Where this fits in your compliance
A risk assessment isn't a standalone document. It's the analytical core of your technical file, and your EU Responsible Person can't legally represent you without it. Build it once, keep it for 10 years, and update it whenever the product or its materials change.
If you're still mapping out the whole picture, the GPSR overview ties the risk assessment, the Responsible Person, labelling, and record-keeping together. Or run the two-minute affected check to confirm you're in scope before you start.
This article is general guidance, not legal advice. Confirm your obligations with a qualified advisor or your Responsible Person.
Step by step
Describe the product and its hazards
List what the product is made of and the mechanical, chemical, electrical, and flammability hazards it could present.
Identify who uses it
Name the intended user, and the reasonably foreseeable ones, paying attention to children, the elderly, and other vulnerable users.
Write the injury scenario
Describe exactly how a hazard could lead to harm in normal use or foreseeable misuse.
Score severity and probability
Rate how serious the harm would be (Level 1 to 4) and how likely the scenario is, then combine them into a risk level.
Apply mitigations and re-score
Change the design, add a safeguard, or add a warning, then recalculate the risk. Record everything in the technical file.
Frequently asked questions
- What is a GPSR risk assessment?
- A documented internal evaluation required by Article 9 of GPSR. You identify a product's hazards (physical, chemical, electrical, flammability), score how severe and how likely each is, and record what you did to reduce them, before selling in the EU.
- Do I need a lab or an expensive consultant?

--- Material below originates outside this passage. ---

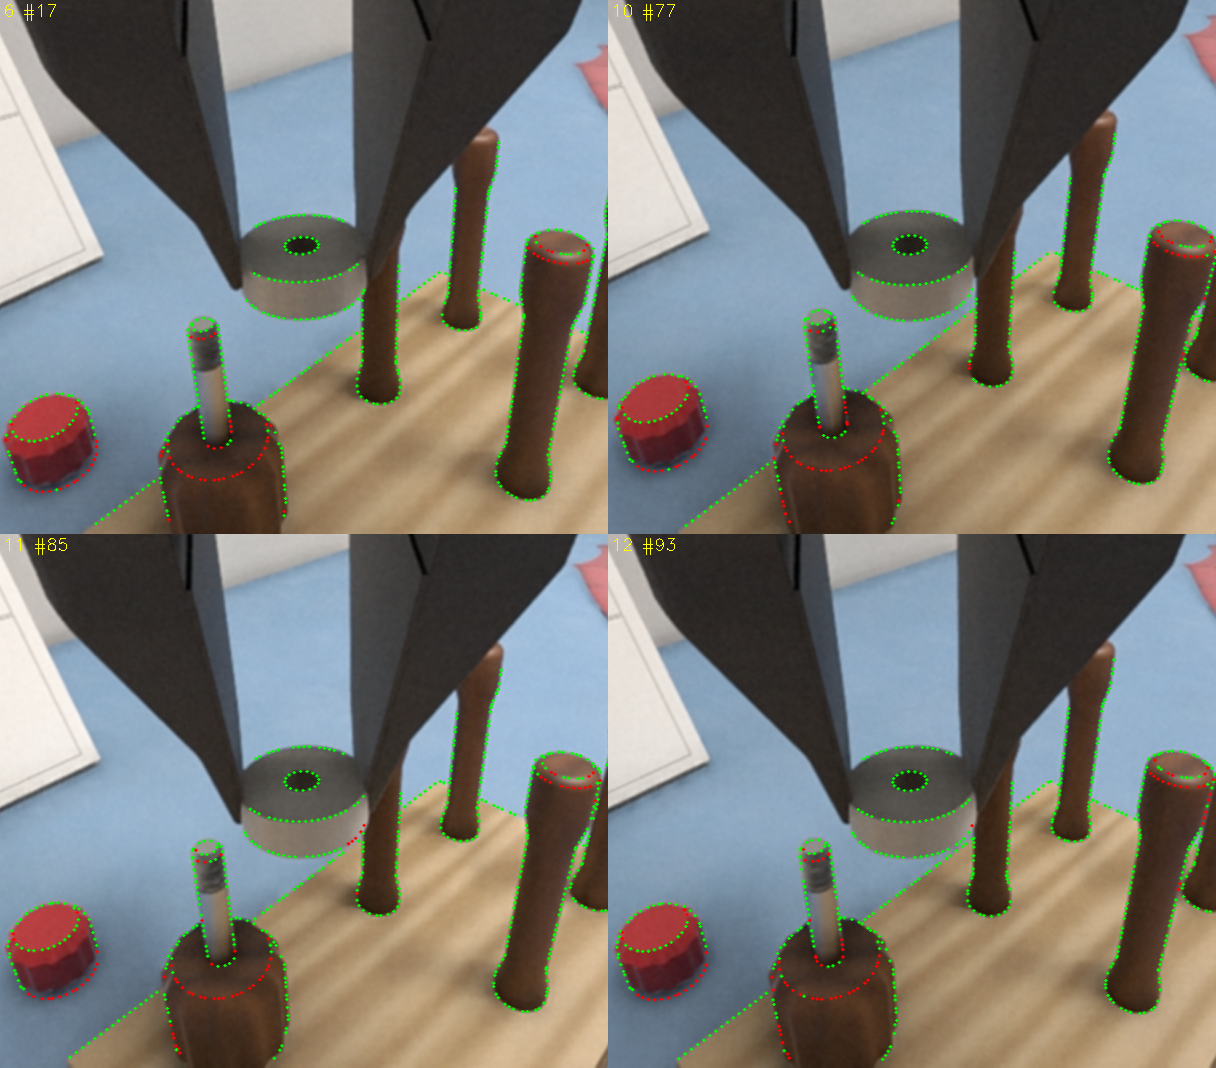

- Usually not for standard non-harmonised goods like a t-shirt or a poster. GPSR requires an internal risk analysis you can do yourself, using your supplier's material data. A lab is only needed when a specific hazard genuinely calls for testing.
- How long do I keep the risk assessment?
- Ten years after the product is placed on the EU market. It forms part of the technical file your Responsible Person keeps available for authorities.
- Do I have to translate the risk assessment?
- No. Your internal risk assessment and technical file can stay in English, or the language of your Responsible Person. If an authority requests it during an investigation, you provide it in a language they can read. Consumer-facing warnings, though, must be in the buyer's language.
- Is a risk assessment the same as a Declaration of Conformity?
- No. A risk assessment is the analysis of a product's hazards. A Declaration of Conformity is a separate document declaring conformity with specific harmonised legislation, like CE-marked categories. A GPSR-only product needs a risk assessment but not a formal DoC.